A composite ozone flotation integrated device may include a cylinder body, an intermediate cylinder, and a central cylinder which are coaxial. The cylinder body and the center cylinder have a common bottom. The cylinder body and the intermediate cylinder have a common top. The intermediate cylinder is arranged on support channel steel between the cylinder body and the center cylinder. A top of the center cylinder is in the intermediate cylinder. The top of the center cylinder is open-mouthed. An upper part of the cylinder body is provided with a drainpipe. The top of the cylinder body is provided with an inner cylinder exhaust pipe and a slag discharge pipe. An upper part of the intermediate cylinder is provided with an outer cylinder exhaust pipe. A lower part of the center cylinder is connected to a water inlet pipe, a dissolved gas inlet pipe, and a venting and sludge-discharge pipe.
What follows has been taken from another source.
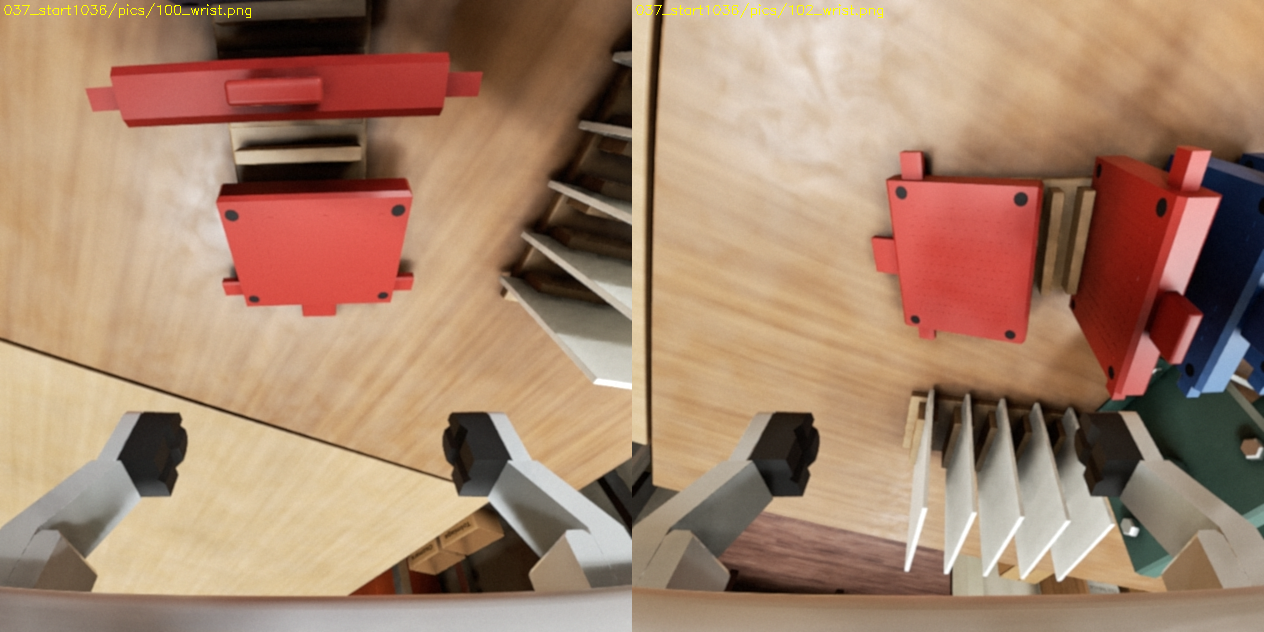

A system for recovering fat, oil and grease (FOG) from wastewater has multiple annular flotation zones in a concentric configuration surrounding a central column to create progressively increasing surface areas for FOG and solid particles flotation, and thereby enhance FOG recovery and removal. Each flotation zone is equipped with an independent pressurized micro air and ozone bubbles distribution system. A controlled amount of ozone can be injected into the wastewater along with recirculated effluent and micro-size air bubbles. Upon the release of pressurized air-ozone-water mixture, micro-size bubbles are generated and distributed in each flotation zone to effectively float up FOG and solid particles in the wastewater stream.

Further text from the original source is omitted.